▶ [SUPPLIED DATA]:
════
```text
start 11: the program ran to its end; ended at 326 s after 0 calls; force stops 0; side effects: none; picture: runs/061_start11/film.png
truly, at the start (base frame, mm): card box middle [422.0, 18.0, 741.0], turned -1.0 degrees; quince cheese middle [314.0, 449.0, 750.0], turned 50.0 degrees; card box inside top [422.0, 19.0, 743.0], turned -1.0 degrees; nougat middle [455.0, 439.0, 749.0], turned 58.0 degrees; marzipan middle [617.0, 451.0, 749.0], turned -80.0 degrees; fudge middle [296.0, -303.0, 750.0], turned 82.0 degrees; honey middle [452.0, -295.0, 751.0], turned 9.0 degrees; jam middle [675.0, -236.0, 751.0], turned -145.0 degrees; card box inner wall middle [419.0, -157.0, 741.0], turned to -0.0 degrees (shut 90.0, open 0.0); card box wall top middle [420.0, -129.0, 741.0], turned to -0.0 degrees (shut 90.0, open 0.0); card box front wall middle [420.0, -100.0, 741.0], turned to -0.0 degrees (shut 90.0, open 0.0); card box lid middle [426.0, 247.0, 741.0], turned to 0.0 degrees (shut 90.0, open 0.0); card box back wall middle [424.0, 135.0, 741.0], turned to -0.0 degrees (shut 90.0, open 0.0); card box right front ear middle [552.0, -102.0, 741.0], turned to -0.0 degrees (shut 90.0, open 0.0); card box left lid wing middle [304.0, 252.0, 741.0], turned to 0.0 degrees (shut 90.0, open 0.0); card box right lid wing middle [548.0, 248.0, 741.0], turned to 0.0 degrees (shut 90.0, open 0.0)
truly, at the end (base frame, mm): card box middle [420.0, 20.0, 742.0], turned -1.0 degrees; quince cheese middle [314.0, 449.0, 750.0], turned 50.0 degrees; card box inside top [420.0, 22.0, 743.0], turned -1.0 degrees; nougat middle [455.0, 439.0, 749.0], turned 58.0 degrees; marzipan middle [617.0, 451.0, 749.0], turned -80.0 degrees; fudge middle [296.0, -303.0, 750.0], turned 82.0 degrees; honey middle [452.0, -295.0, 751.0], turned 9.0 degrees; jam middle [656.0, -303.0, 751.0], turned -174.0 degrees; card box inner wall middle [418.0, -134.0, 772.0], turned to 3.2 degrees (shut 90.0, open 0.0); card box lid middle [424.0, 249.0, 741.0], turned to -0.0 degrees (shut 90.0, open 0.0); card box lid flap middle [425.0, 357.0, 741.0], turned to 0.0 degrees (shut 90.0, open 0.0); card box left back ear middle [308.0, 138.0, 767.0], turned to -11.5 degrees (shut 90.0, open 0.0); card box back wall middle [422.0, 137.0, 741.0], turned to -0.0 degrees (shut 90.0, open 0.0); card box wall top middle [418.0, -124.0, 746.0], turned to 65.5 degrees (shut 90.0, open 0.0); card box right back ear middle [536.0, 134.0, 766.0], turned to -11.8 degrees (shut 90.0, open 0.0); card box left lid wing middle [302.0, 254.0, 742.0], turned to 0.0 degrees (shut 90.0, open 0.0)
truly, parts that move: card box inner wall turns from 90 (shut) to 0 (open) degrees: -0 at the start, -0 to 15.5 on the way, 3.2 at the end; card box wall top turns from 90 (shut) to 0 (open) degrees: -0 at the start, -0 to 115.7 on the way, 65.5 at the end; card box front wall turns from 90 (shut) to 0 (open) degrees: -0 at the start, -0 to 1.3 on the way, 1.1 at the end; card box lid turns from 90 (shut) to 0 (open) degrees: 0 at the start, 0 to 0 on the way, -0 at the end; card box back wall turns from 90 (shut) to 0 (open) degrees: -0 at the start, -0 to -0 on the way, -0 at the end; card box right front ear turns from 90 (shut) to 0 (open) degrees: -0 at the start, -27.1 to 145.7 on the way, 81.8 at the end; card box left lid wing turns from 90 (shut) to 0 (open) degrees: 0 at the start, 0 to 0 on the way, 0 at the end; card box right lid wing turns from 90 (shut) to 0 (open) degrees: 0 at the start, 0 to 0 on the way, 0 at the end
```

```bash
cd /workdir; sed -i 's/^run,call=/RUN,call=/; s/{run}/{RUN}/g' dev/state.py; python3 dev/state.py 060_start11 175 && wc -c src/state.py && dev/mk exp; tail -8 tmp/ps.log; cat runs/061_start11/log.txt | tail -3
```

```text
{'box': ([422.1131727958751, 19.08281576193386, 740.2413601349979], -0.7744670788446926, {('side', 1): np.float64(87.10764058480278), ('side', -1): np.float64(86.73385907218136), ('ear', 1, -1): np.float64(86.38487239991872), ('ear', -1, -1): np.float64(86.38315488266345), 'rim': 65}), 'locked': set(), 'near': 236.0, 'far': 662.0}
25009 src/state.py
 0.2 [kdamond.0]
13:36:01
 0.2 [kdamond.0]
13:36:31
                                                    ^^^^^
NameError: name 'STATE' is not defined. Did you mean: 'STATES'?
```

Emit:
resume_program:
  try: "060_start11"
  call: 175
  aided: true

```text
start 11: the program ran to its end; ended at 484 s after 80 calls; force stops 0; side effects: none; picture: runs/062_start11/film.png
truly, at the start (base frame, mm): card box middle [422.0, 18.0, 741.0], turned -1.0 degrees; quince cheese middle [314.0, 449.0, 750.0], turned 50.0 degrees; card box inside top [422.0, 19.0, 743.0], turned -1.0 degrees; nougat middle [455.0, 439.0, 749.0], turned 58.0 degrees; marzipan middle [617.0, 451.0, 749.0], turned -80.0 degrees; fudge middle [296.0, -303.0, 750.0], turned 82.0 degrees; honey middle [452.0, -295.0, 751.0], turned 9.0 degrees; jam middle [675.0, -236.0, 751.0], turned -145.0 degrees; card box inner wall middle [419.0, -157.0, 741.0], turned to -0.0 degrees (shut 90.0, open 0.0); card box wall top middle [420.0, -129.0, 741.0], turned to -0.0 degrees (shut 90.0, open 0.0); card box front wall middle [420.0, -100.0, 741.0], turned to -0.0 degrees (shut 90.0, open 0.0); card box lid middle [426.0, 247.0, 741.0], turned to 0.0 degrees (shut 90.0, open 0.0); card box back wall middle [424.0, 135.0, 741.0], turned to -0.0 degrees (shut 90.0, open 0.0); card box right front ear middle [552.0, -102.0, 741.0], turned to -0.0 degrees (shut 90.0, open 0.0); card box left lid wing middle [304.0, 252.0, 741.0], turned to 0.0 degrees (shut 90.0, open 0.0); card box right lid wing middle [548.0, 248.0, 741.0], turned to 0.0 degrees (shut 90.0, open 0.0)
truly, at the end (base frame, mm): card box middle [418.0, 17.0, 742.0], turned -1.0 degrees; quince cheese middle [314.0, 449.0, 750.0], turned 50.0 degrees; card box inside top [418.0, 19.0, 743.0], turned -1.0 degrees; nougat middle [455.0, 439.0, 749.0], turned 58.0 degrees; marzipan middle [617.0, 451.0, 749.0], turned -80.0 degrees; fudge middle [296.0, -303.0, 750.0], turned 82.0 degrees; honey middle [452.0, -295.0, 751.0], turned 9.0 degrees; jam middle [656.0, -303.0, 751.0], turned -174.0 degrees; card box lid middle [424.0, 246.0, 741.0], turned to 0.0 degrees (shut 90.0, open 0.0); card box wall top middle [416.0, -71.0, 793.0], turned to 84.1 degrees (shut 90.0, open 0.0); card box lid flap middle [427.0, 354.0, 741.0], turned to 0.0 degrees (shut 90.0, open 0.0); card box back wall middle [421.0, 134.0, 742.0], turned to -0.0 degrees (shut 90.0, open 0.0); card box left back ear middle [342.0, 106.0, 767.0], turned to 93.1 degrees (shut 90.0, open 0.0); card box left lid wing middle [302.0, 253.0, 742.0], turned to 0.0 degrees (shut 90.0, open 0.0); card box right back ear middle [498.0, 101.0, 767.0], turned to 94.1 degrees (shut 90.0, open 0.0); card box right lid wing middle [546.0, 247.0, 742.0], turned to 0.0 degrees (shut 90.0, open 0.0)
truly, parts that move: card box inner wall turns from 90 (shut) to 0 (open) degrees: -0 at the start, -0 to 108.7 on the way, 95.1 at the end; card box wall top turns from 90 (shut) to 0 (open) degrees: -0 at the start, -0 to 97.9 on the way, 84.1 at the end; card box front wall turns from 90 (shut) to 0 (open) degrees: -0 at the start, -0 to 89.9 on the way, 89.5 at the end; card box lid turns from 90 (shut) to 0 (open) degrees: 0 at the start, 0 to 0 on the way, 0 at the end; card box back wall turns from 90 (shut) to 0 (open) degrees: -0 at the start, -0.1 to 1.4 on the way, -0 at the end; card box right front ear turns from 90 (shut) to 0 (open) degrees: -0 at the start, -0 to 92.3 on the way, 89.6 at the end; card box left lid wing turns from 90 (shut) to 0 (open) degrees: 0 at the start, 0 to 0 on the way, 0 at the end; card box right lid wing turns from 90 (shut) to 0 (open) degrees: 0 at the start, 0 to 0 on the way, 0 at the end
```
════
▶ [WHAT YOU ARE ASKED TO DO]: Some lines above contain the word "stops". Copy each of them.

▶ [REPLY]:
start 11: the program ran to its end; ended at 326 s after 0 calls; force stops 0; side effects: none; picture: runs/061_start11/film.png
start 11: the program ran to its end; ended at 484 s after 80 calls; force stops 0; side effects: none; picture: runs/062_start11/film.png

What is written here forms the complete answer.